Pre-budget consultation: Industry seeks simpler capital gains tax regime

For salary, CII suggested normal slab rates, 30% for lotteries and horse race winnings and 2% on other payments.
Representative Image.
Representative Image.

NEW DELHI: Industry bodies have emphasised the need for simplicity, consistency and rationalisation of capital gains tax regime. In a pre-budget consultation with revenue secretary Sanjay Malhotra, industry bodies like the Confederation of Indian Industry (CII), FICCI and Assocham have suggested that capital gains tax regime should have a broader bucket of two-three asset classes, and accordingly rationalise the holding periods, indexation benefit eligibility as well as tax rates.

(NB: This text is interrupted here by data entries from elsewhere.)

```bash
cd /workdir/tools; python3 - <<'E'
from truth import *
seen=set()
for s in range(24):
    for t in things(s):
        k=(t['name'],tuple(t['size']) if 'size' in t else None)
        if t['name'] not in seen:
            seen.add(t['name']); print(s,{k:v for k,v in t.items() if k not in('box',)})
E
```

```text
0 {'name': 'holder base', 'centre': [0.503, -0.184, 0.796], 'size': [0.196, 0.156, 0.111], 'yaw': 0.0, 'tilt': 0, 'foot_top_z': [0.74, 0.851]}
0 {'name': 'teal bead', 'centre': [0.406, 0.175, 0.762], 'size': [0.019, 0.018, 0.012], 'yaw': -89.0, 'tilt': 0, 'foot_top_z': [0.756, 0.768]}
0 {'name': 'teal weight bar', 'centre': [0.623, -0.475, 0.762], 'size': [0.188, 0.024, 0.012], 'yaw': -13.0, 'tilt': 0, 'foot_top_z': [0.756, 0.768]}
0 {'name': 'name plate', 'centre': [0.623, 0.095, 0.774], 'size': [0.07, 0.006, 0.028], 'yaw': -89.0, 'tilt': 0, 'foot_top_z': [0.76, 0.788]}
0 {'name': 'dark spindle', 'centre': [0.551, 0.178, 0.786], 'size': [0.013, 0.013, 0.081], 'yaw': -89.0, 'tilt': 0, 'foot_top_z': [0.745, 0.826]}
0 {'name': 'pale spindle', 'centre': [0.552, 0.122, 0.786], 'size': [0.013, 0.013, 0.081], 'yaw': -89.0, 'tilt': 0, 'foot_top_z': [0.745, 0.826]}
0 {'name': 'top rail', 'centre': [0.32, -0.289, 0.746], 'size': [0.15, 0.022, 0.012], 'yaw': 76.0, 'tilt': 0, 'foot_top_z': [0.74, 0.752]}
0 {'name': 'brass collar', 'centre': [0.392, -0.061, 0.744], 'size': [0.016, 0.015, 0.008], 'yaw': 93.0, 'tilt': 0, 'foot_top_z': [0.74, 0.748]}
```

The CII has suggested rate of 10% as long-term gains tax rate for financial assets and 20% (with indexation) for assets other than financial assets like immovable property etc, and 15% as short-term capital gains tax rate for financial assets. It also recommended 12 months as holding period for turning long term in case of financial assets and 36 months for assets like immovable property.

The industry bodies asked for simplification of TDS compliances. FICCI suggested that there be only three rate structures for TDS payments – TDS on salary at slab rate, TDS on lotteries/online games etc at maximum marginal rate and two standard rates for TDS for different categories. CII said the government to consider laying down a road map for reducing the disparity in TDS rates by having only two or three categories of payments and a small “negative list” of payments which will not be liable to TDS. For salary, CII suggested normal slab rates, 30% for lotteries and horse race winnings and 2% on other payments.

CII has also proposed to expand Dispute Resolution Scheme (DRS) to mid and large taxpayers, starting with Transfer Pricing assessments, and incorporating global mediation best practices.

In addition, it sought higher RoDTEP rates for exporters, full product coverage, direct benefit transfers, and new scheme for service exports. CII proposed to implement a phased cut in duty rates over 3 years, lowest/negligible duty to raw materials, moderate duty to intermediates, and standard duty to final goods.